外科手術とは?
不整脈に対しては、一般的に内科医による手術が行われます。カテーテルアブレーション術のみならず、これまで外科医がかかわることの多かったペースメーカ植込み術も内科医によって行われるようになってきました。しかし、心房細動と心室細動、心室頻拍に関しては、外科手術が行われる場合があります。また、内科医が行う手術でも、外科医のバックアップ体制が整っていないとできない手術は数多くあります。
心房細動の外科的治療~メイズ手術とは?~
心房細動は、心臓の上部に位置する心房部分が不規則に脈打つ不整脈で、日本では80歳以上の男性の4%、女性の2%が心房細動に罹患しているといわれています(「心房細動とは?」参照)。心臓弁膜症の患者さんに高頻度に合併しますが、とりわけ僧帽弁膜症の患者さんに多く見られ、外科手術を要する僧帽弁膜症の半数以上に、慢性化した心房細動が合併しているといわれています。
心房細動の治療には、薬物療法のほか、カテーテルアブレーション術、ペースメーカ植込み術、外科手術といった非薬物療法が行われます。カテーテルアブレーション術は、カテーテルという細い管を用いて行われるため、体への負担が小さく、その効果も認められています。ただし、心房細動が発作的に起こる初期の段階であれば治療成績は良好ですが、慢性化した場合やその他の心臓疾患(前述の僧帽弁膜症をはじめとする弁膜症、心筋梗塞など)を合併している場合の治療成績は下がります。こうした患者さんに対して行われるのが外科医によるメイズ手術です。

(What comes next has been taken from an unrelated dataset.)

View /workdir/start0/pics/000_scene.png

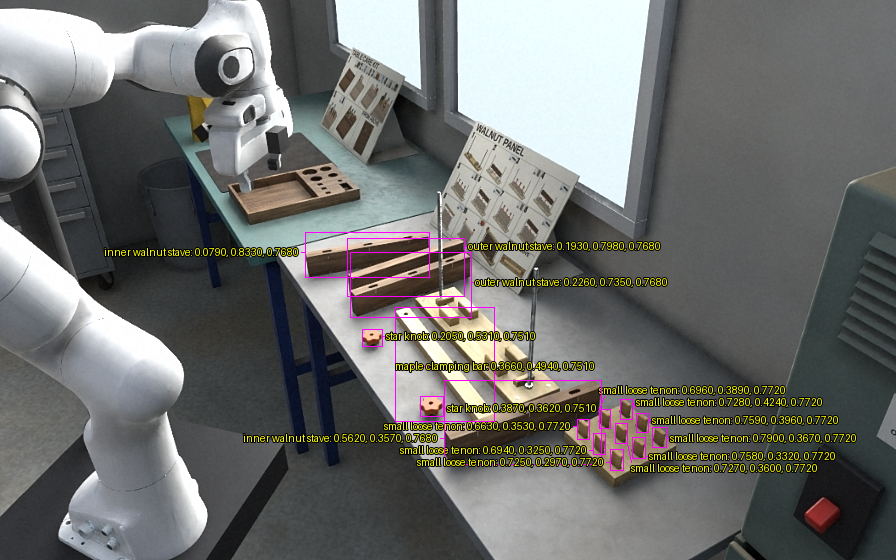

メイズ手術とカテーテルアブレーション術の基本原理は同じです。簡単に説明すると、まずアブレーションと同様に肺静脈の電気的な隔離を行います。さらに、心房細動を起こりにくくするために、高周波エネルギーや冷凍凝固法を用いた特殊な装置を使用して、心房に電気的な隔離線(絶縁線)を作成します。メイズ手術の成績は慢性化した心房細動に対しても良好とされ、手術から10年程度経過しても約85%は再発しません。
また、不整脈以外の心疾患の外科手術の際に、術前の検査で発作性の心房細動が見つかる場合があります。このとき、同時にメイズ手術が行われることがあり、発作性の心房細動の消失率は約95%と、慢性化した心房細動の消失率よりも高くなります。心疾患の手術後に心房細動が発生すると心機能が低下しやすくなることから、メイズ手術を同時に行うことは、術後の心機能維持のためにも重要と考えられています。
メイズ手術の合併症
メイズ手術の合併症として、心房細動以外の不整脈の発生があります。心房細動発生から長時間経過すると、心房自体が組織学的に変化して電気の連絡路に異常をきたす割合が増えることや、そもそも電気を発生する力が落ちてしまうことに関連すると考えられています。新たに発生する不整脈には徐脈と頻脈がありますが、これらの不整脈の症状や程度が強ければ、それぞれに対する治療を追加で行います。
致死性心室不整脈の外科的治療
心室頻拍や心室細動といった致死性心室不整脈の患者さんに対しては、体内からの電気ショックが可能な植込み型除細動器(ICD)の植込み術が一般的です。ところが、薬物療法やカテーテルアブレーション術などの追加治療を行っても持続的に致死性の不整脈が起こる場合や、ほかの心臓疾患(主に心筋梗塞に関連するもので、左室瘤や心室内血栓など)を合併するなどの特殊な場合には、外科手術を行うことがあります。
致死性心室不整脈の原因は様々なため、手術前に検査を十分に行って原因を検索した上で、ほかの方法(薬物療法、カテーテルアブレーション術、ICD植込み術など)では命を守ることが難しいと判断される場合に施行します。

慢性化した心房細動やその他の心臓疾患を合併している場合、持続的な致死性心室不整脈では外科手術が行われる場合もある。